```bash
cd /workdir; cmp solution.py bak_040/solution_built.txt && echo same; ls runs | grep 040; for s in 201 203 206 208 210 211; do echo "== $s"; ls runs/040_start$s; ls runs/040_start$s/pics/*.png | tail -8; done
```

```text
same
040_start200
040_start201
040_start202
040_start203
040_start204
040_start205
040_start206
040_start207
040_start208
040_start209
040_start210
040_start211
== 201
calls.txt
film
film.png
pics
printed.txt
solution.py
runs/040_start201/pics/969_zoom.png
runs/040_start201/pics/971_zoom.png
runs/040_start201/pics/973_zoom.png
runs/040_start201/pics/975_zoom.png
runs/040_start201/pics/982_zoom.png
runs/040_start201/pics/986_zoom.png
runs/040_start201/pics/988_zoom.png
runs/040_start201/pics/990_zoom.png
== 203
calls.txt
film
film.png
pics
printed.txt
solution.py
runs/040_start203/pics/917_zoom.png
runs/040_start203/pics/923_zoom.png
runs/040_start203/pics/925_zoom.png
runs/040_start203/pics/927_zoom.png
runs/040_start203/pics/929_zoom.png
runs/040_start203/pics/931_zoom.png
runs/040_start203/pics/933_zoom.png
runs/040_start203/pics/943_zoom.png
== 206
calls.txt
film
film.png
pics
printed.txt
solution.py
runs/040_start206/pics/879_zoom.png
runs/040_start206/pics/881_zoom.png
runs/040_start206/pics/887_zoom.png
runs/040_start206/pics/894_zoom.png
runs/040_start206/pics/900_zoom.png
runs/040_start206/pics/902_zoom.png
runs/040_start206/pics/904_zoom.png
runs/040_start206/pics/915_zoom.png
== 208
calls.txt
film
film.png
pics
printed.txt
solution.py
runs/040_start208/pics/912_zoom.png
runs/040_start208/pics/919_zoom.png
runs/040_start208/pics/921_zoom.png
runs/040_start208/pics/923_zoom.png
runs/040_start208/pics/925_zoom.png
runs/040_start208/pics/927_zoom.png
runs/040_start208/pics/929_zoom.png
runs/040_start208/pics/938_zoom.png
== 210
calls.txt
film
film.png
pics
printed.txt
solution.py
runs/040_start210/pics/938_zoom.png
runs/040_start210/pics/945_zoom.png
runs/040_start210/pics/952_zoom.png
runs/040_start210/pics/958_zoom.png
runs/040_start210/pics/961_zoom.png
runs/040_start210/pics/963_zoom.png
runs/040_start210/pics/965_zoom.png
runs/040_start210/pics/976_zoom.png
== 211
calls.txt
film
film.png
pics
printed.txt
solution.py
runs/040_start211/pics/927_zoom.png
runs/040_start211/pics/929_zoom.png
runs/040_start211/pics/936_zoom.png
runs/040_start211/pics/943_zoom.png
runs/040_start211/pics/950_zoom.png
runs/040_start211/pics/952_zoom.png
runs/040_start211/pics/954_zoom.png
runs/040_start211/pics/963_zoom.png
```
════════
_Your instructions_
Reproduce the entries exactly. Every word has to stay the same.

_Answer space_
```bash
cd /workdir; cmp solution.py bak_040/solution_built.txt && echo same; ls runs | grep 040; for s in 201 203 206 208 210 211; do echo "== $s"; ls runs/040_start$s; ls runs/040_start$s/pics/*.png | tail -8; done
```

```text
same
040_start200
040_start201
040_start202
040_start203
040_start204
040_start205
040_start206
040_start207
040_start208
040_start209
040_start210
040_start211
== 201
calls.txt
film
film.png
pics
printed.txt
solution.py
runs/040_start201/pics/969_zoom.png
runs/040_start201/pics/971_zoom.png
runs/040_start201/pics/973_zoom.png
runs/040_start201/pics/975_zoom.png
runs/040_start201/pics/982_zoom.png
runs/040_start201/pics/986_zoom.png
runs/040_start201/pics/988_zoom.png
runs/040_start201/pics/990_zoom.png
== 203
calls.txt
film
film.png
pics
printed.txt
solution.py
runs/040_start203/pics/917_zoom.png
runs/040_start203/pics/923_zoom.png
runs/040_start203/pics/925_zoom.png
runs/040_start203/pics/927_zoom.png
runs/040_start203/pics/929_zoom.png
runs/040_start203/pics/931_zoom.png
runs/040_start203/pics/933_zoom.png
runs/040_start203/pics/943_zoom.png
== 206
calls.txt
film
film.png
pics
printed.txt
solution.py
runs/040_start206/pics/879_zoom.png
runs/040_start206/pics/881_zoom.png
runs/040_start206/pics/887_zoom.png
runs/040_start206/pics/894_zoom.png
runs/040_start206/pics/900_zoom.png
runs/040_start206/pics/902_zoom.png
runs/040_start206/pics/904_zoom.png
runs/040_start206/pics/915_zoom.png
== 208
calls.txt
film
film.png
pics
printed.txt
solution.py
runs/040_start208/pics/912_zoom.png
runs/040_start208/pics/919_zoom.png
runs/040_start208/pics/921_zoom.png
runs/040_start208/pics/923_zoom.png
runs/040_start208/pics/925_zoom.png
runs/040_start208/pics/927_zoom.png
runs/040_start208/pics/929_zoom.png
runs/040_start208/pics/938_zoom.png
== 210
calls.txt
film
film.png
pics
printed.txt
solution.py
runs/040_start210/pics/938_zoom.png
runs/040_start210/pics/945_zoom.png
runs/040_start210/pics/952_zoom.png
runs/040_start210/pics/958_zoom.png
runs/040_start210/pics/961_zoom.png
runs/040_start210/pics/963_zoom.png
runs/040_start210/pics/965_zoom.png
runs/040_start210/pics/976_zoom.png
== 211
calls.txt
film
film.png
pics
printed.txt
solution.py
runs/040_start211/pics/927_zoom.png
runs/040_start211/pics/929_zoom.png
runs/040_start211/pics/936_zoom.png
runs/040_start211/pics/943_zoom.png
runs/040_start211/pics/950_zoom.png
runs/040_start211/pics/952_zoom.png
runs/040_start211/pics/954_zoom.png
runs/040_start211/pics/963_zoom.png
```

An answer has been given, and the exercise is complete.